As an HR leader, your influence is often directly tied to your relationships with key business heads. But the most pivotal connection for me wasn't with the CEO or a divisional president; it was with the head of Financial Planning & Analysis (FP&A). Most people in HR view the finance team as a roadblock—the department of "no" that scrutinizes every budget request. This perception creates an adversarial dynamic where HR brings ideas and Finance brings skepticism. I realized early on that if I couldn't speak their language and frame people initiatives as sound financial investments, I would always be seen as a cost center, not a strategic partner. Instead of fighting this reality, I embraced it. I began meeting with our FP&A lead, not to ask for anything, but to learn. I'd ask her to walk me through the company's financial models and show me how headcount and attrition impacted the bottom line. I started bringing her problems, not solutions. Instead of saying, "I need a budget for a new manager training program," I'd say, "Our mid-level turnover is costing us X in recruiting fees and lost productivity. How would you think about modeling the ROI of an initiative to fix that?" By inviting her into the problem-solving process early, she became a co-author of the solution, not a critic of it. I remember we were struggling with high attrition among our junior sales team. Instead of building a big presentation on engagement, I first sat down with my finance partner. Together, we built a simple model showing the cost of replacing a salesperson, including the six-month ramp-up time where they weren't hitting quota. When we finally presented our proposal for a revised onboarding and coaching program, she was the one who explained the financial case for it. The conversation in the room shifted from "can we afford this?" to "can we afford *not* to do this?" True influence isn't just about getting your ideas approved; it's about reframing the conversation so the right idea becomes the obvious choice.
Building a strong working relationship with our CTO strengthened my leadership as an HR executive significantly through alignment of people strategy and technology priority. Together, we crafted a shared talent acquisition and internal mobility model that facilitated speedy scaling without sacrificing culture. I built the relationship through regular and transparent communication and through the demonstration of how HR metrics could translate directly to product velocity and innovation outcomes.

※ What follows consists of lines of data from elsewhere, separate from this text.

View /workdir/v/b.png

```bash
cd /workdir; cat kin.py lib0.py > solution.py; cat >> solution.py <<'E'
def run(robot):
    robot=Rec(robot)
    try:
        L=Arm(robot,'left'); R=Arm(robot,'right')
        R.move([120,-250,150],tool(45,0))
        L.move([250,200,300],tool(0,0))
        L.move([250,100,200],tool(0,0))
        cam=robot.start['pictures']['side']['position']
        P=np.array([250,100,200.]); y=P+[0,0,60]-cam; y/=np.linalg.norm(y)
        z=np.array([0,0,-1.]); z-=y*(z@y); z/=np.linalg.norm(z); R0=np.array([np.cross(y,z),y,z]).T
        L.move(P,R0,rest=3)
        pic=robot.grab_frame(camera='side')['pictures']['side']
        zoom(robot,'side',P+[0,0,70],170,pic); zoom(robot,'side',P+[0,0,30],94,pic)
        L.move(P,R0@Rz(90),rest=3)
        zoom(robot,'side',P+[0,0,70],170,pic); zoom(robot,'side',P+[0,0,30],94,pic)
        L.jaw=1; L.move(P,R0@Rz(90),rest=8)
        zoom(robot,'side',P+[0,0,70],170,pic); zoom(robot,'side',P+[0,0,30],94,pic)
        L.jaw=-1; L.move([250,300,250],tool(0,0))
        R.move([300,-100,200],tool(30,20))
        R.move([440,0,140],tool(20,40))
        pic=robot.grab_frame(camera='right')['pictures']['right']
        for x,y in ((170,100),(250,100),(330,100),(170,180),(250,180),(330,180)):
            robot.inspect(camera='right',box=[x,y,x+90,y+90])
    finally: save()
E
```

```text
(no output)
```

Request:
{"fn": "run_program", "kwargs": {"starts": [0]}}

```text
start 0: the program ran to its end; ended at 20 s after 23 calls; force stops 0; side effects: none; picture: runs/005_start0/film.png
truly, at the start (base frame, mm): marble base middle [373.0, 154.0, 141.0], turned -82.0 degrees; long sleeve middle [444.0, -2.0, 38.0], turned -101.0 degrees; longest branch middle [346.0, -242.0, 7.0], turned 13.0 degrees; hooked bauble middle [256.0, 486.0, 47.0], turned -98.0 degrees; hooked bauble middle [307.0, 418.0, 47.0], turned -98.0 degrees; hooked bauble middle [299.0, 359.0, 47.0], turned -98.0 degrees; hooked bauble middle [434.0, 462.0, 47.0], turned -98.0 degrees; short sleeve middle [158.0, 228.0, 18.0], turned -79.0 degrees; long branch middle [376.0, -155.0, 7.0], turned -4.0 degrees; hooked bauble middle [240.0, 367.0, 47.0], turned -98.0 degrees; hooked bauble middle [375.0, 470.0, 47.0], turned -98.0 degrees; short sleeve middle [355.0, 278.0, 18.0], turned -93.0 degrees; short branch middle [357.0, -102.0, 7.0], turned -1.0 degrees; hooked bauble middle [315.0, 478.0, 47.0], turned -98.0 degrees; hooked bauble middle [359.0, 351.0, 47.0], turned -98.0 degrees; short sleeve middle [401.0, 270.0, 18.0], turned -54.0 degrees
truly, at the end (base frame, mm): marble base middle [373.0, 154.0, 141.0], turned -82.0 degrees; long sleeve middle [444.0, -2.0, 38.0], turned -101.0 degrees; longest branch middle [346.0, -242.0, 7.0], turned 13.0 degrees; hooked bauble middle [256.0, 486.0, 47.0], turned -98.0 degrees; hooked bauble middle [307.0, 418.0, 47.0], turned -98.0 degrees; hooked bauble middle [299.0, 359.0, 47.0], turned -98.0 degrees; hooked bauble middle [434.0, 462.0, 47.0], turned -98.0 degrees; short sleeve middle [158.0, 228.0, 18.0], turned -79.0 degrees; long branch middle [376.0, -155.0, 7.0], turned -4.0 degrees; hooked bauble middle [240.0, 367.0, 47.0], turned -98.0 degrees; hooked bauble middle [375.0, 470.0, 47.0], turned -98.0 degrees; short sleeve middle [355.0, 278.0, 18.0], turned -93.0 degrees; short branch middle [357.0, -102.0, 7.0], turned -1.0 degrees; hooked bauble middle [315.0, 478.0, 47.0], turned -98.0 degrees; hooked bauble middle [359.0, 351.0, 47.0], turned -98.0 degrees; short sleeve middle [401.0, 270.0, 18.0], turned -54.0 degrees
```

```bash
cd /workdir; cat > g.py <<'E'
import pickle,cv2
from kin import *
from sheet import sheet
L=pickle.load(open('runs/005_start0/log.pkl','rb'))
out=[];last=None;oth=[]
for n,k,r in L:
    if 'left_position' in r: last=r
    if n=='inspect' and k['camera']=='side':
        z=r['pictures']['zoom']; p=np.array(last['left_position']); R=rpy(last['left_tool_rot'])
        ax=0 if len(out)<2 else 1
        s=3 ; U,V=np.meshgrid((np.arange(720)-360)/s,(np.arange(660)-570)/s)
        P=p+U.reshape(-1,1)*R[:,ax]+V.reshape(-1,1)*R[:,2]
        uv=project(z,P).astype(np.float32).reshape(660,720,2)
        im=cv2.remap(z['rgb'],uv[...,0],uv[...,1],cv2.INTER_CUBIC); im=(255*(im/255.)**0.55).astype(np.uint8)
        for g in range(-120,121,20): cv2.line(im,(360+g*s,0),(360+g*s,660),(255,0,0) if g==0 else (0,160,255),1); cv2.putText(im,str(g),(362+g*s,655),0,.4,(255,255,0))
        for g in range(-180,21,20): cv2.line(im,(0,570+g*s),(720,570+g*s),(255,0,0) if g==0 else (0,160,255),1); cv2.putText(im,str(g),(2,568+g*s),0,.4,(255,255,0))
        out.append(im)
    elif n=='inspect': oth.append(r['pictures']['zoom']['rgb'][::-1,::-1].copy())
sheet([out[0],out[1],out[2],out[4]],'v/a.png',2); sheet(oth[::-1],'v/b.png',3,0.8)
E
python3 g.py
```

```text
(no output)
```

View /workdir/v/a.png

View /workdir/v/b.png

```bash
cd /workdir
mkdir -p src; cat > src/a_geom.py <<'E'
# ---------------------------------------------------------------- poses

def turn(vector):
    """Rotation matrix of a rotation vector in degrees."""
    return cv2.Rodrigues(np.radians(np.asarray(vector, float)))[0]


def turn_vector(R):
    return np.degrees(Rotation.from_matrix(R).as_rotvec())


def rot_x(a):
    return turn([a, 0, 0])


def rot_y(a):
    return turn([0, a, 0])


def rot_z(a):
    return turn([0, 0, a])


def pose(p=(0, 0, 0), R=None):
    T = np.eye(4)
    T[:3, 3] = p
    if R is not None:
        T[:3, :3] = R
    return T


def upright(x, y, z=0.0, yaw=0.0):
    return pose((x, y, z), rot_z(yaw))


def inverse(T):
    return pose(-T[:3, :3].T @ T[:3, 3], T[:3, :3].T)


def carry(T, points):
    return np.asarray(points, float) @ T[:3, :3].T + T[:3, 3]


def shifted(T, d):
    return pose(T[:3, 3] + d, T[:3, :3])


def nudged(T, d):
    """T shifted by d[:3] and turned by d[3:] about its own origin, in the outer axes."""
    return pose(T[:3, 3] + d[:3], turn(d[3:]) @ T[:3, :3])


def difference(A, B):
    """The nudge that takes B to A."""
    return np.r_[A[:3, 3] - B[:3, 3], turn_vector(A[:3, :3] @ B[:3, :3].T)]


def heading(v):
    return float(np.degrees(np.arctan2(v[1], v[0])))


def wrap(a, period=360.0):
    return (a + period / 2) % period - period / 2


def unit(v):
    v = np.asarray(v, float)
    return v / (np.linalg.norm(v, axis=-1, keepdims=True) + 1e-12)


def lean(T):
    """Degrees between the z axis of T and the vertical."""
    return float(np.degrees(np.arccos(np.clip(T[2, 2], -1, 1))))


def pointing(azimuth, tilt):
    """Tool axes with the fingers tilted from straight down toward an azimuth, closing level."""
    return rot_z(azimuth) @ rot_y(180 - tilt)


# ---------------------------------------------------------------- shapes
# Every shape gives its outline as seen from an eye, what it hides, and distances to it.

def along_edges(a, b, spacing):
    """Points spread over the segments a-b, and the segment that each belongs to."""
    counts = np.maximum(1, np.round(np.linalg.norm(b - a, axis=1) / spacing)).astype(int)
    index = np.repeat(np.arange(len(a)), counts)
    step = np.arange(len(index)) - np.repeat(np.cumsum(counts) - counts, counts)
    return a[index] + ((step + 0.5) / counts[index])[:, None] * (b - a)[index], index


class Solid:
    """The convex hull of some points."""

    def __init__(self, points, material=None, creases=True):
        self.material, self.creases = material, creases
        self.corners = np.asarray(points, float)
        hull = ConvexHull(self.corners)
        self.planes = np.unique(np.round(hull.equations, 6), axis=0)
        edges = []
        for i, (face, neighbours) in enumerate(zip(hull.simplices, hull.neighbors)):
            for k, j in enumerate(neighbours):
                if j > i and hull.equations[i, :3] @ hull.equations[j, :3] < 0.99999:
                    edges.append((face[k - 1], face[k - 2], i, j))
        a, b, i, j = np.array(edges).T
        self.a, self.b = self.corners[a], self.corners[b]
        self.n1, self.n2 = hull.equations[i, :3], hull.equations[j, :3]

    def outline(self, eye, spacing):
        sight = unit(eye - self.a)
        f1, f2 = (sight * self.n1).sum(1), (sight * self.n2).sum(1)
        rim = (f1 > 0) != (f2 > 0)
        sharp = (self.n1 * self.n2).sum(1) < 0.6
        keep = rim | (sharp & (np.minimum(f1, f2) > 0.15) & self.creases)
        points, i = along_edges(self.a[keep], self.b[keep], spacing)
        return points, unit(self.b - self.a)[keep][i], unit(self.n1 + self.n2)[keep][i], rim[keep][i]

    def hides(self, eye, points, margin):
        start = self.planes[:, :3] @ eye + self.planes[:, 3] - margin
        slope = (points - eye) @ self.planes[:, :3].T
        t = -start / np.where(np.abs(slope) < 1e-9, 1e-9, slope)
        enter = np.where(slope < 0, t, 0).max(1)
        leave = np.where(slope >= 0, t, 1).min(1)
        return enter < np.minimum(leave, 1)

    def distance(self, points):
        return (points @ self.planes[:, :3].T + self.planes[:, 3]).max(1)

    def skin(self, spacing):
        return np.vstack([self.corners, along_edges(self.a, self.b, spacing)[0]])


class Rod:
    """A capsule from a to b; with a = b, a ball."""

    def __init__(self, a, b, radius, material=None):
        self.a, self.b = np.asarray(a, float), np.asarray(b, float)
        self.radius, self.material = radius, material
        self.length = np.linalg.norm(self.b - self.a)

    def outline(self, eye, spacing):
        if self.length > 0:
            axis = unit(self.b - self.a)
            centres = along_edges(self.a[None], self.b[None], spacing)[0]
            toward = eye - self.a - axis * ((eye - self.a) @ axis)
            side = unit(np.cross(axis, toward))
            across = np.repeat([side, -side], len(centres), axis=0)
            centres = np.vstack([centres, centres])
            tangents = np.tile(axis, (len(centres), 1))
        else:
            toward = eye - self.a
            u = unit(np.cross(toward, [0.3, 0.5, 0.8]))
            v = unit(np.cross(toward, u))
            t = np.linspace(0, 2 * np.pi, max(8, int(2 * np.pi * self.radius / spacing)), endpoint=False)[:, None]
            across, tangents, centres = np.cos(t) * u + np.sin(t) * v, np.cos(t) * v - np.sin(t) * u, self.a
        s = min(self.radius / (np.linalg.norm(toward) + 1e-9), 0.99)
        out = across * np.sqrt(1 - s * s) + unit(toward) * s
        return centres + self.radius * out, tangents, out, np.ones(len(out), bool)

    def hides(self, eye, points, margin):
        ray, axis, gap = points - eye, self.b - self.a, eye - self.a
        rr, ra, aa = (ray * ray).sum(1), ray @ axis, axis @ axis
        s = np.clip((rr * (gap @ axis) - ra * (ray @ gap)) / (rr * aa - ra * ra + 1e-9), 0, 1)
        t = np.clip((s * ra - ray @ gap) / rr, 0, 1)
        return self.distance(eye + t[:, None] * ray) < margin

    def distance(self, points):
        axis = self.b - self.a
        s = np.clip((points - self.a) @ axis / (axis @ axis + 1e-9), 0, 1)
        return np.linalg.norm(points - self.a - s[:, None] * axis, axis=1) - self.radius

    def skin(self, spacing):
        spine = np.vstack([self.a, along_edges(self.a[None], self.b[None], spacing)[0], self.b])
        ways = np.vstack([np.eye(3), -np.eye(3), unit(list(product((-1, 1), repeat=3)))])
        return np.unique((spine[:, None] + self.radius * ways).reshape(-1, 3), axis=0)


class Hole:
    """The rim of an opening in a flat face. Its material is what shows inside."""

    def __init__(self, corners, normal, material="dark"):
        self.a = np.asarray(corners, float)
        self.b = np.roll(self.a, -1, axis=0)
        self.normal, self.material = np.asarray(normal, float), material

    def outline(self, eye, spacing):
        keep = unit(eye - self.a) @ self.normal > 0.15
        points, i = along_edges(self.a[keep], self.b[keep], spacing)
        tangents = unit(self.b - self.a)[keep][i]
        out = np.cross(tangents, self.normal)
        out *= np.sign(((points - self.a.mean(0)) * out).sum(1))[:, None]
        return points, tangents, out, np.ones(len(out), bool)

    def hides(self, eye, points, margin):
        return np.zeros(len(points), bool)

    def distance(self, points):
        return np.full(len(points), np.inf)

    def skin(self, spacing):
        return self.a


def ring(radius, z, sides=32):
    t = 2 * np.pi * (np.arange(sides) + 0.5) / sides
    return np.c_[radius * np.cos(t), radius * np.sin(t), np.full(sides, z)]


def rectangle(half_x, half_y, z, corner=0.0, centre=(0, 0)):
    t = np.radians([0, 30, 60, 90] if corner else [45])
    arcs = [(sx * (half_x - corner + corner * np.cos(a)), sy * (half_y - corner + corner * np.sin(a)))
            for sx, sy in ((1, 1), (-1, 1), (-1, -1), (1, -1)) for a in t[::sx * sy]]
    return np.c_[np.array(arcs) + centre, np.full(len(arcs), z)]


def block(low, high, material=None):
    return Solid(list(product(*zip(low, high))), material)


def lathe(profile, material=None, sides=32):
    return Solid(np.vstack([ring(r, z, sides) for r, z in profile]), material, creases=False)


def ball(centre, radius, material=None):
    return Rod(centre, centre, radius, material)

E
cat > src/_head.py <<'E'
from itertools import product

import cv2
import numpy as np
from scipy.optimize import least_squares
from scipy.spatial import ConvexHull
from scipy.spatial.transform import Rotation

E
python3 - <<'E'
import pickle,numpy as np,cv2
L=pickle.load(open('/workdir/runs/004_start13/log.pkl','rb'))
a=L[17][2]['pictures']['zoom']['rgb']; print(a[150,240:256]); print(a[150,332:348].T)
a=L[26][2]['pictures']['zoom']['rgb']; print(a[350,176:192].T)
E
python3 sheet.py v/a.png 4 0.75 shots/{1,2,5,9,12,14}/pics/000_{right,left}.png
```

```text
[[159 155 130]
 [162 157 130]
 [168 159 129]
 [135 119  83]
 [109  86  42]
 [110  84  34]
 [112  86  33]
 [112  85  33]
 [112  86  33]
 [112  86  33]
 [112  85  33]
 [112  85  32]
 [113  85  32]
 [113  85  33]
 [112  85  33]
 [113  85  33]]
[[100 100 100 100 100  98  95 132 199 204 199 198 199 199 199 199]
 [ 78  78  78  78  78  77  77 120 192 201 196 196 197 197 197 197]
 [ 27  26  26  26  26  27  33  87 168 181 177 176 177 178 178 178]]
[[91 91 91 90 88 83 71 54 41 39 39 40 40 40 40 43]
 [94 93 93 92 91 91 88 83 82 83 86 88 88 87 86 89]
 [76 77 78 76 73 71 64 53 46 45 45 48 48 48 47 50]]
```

The strategic relationship that dramatically increased my influence was with the Head of Logistics and Parts Inventory. My role was field operations; his was internal supply chain. The conflict was the trade-off: operations often blamed logistics for delays, while logistics blamed poor planning. I needed his cooperation to solve the crew's biggest structural failure—waiting for materials. I nurtured the connection by trading administrative efficiency for hands-on, real-time data. Instead of sending logistics formal reports that they could ignore, I committed to sending the Head of Logistics a picture and a two-sentence text update of every single successful and unsuccessful material drop right when it happened. This gave him immediate, hands-on field visibility into how his heavy duty system was truly performing, allowing him to fix small structural failures before they became major delays. By helping him solve his logistical problems with verifiable field data, I secured the crew's trust and his ear on strategic decisions. My field recommendations gained influence because they were tied to proven operational solutions, not just abstract concerns. The best way to increase influence is to be a person who is committed to a simple, hands-on solution that prioritizes trading immediate field data for strategic administrative support.
My business doesn't deal with "HR leaders" or abstract influence. We deal with heavy duty trucks operations, where influence is measured by the ability to enforce operational discipline and eliminate risk. The one strategic relationship that dramatically increased my influence was the connection with the Chief Financial Officer (CFO). My job was to pivot the conversation from abstract HR policy to verifiable financial impact, which is the only language a CFO truly understands. I didn't nurture this connection with social rapport. I nurtured it with quantified failure reports. I routinely presented the CFO with audits showing the precise dollar cost of internal operational failures—the total financial liability caused by high employee turnover or poor training regarding OEM Cummins part verification. I used objective data to prove that the soft costs of HR mismanagement were, in fact, the hard, measurable financial liabilities on the balance sheet. This connection worked because it transformed my role. I stopped being the Marketing and Operations Director asking for budget and started being the strategic partner who guaranteed the integrity of the company's financial defense. My influence grew because I successfully proved that disciplined operational training directly reduced our financial risk exposure. The ultimate lesson is: You increase influence by translating the soft challenge of people management into the non-negotiable financial language of the executive suite.
The most impactful relationship for me, wearing my HR hat, has been with our customers. I've spent years reading thousands of reviews from people desperate for skincare that wouldn't cause more problems. When it came time to build a team, I brought that voice into every interview. My influence came from a deep understanding of our user, not from HR theory. It allowed me to champion candidates who demonstrated true empathy for our customer's journey, which is a far better predictor of success at Era Organics than a perfect resume. Nurturing this connection meant refusing to delegate the customer voice. I personally read our product reviews and support tickets, and I still do. We built this into our operations by making customer stories a central part of our team meetings. When your team feels the customer's problem, their work is worth more than their paycheck. They work to create a genuine solution for the real people buying your product, and that has been the foundation of our culture and our hiring strategy.